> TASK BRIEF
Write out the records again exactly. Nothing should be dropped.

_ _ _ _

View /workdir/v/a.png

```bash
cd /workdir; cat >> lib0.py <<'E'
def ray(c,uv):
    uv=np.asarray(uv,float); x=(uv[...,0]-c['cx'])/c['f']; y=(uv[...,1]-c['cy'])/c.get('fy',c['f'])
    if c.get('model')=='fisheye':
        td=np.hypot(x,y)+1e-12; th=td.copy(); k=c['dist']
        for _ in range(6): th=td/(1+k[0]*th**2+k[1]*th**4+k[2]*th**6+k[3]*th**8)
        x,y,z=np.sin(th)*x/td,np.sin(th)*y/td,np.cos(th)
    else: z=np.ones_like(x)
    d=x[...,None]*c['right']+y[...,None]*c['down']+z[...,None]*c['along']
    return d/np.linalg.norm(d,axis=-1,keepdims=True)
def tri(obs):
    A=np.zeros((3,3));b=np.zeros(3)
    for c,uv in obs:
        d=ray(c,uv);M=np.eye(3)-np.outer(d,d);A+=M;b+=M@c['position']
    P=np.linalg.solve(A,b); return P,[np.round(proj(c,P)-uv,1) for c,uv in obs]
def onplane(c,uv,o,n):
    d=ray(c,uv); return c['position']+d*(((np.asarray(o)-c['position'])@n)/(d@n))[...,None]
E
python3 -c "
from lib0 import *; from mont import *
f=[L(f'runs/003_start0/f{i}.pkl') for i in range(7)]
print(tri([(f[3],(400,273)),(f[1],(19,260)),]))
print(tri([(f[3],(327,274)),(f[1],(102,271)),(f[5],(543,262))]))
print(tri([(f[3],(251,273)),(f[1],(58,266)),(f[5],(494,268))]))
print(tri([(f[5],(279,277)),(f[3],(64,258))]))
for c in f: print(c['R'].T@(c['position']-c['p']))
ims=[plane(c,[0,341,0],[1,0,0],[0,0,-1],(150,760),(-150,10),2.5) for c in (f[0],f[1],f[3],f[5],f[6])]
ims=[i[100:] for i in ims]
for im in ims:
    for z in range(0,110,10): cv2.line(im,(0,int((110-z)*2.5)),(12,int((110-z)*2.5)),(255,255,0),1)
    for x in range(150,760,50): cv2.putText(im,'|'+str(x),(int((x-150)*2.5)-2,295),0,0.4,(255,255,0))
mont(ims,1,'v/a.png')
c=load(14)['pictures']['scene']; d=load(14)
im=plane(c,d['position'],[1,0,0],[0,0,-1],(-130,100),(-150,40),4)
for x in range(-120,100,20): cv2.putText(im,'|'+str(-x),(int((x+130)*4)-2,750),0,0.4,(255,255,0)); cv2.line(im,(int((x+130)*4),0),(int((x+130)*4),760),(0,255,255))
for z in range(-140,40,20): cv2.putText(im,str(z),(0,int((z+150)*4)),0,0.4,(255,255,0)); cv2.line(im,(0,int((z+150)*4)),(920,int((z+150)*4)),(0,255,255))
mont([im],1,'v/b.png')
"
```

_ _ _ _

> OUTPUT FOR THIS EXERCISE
View /workdir/v/a.png

```bash
cd /workdir; cat >> lib0.py <<'E'
def ray(c,uv):
    uv=np.asarray(uv,float); x=(uv[...,0]-c['cx'])/c['f']; y=(uv[...,1]-c['cy'])/c.get('fy',c['f'])
    if c.get('model')=='fisheye':
        td=np.hypot(x,y)+1e-12; th=td.copy(); k=c['dist']
        for _ in range(6): th=td/(1+k[0]*th**2+k[1]*th**4+k[2]*th**6+k[3]*th**8)
        x,y,z=np.sin(th)*x/td,np.sin(th)*y/td,np.cos(th)
    else: z=np.ones_like(x)
    d=x[...,None]*c['right']+y[...,None]*c['down']+z[...,None]*c['along']
    return d/np.linalg.norm(d,axis=-1,keepdims=True)
def tri(obs):
    A=np.zeros((3,3));b=np.zeros(3)
    for c,uv in obs:
        d=ray(c,uv);M=np.eye(3)-np.outer(d,d);A+=M;b+=M@c['position']
    P=np.linalg.solve(A,b); return P,[np.round(proj(c,P)-uv,1) for c,uv in obs]
def onplane(c,uv,o,n):
    d=ray(c,uv); return c['position']+d*(((np.asarray(o)-c['position'])@n)/(d@n))[...,None]
E
python3 -c "
from lib0 import *; from mont import *
f=[L(f'runs/003_start0/f{i}.pkl') for i in range(7)]
print(tri([(f[3],(400,273)),(f[1],(19,260)),]))
print(tri([(f[3],(327,274)),(f[1],(102,271)),(f[5],(543,262))]))
print(tri([(f[3],(251,273)),(f[1],(58,266)),(f[5],(494,268))]))
print(tri([(f[5],(279,277)),(f[3],(64,258))]))
for c in f: print(c['R'].T@(c['position']-c['p']))
ims=[plane(c,[0,341,0],[1,0,0],[0,0,-1],(150,760),(-150,10),2.5) for c in (f[0],f[1],f[3],f[5],f[6])]
ims=[i[100:] for i in ims]
for im in ims:
    for z in range(0,110,10): cv2.line(im,(0,int((110-z)*2.5)),(12,int((110-z)*2.5)),(255,255,0),1)
    for x in range(150,760,50): cv2.putText(im,'|'+str(x),(int((x-150)*2.5)-2,295),0,0.4,(255,255,0))
mont(ims,1,'v/a.png')
c=load(14)['pictures']['scene']; d=load(14)
im=plane(c,d['position'],[1,0,0],[0,0,-1],(-130,100),(-150,40),4)
for x in range(-120,100,20): cv2.putText(im,'|'+str(-x),(int((x+130)*4)-2,750),0,0.4,(255,255,0)); cv2.line(im,(int((x+130)*4),0),(int((x+130)*4),760),(0,255,255))
for z in range(-140,40,20): cv2.putText(im,str(z),(0,int((z+150)*4)),0,0.4,(255,255,0)); cv2.line(im,(0,int((z+150)*4)),(920,int((z+150)*4)),(0,255,255))
mont([im],1,'v/b.png')
"
```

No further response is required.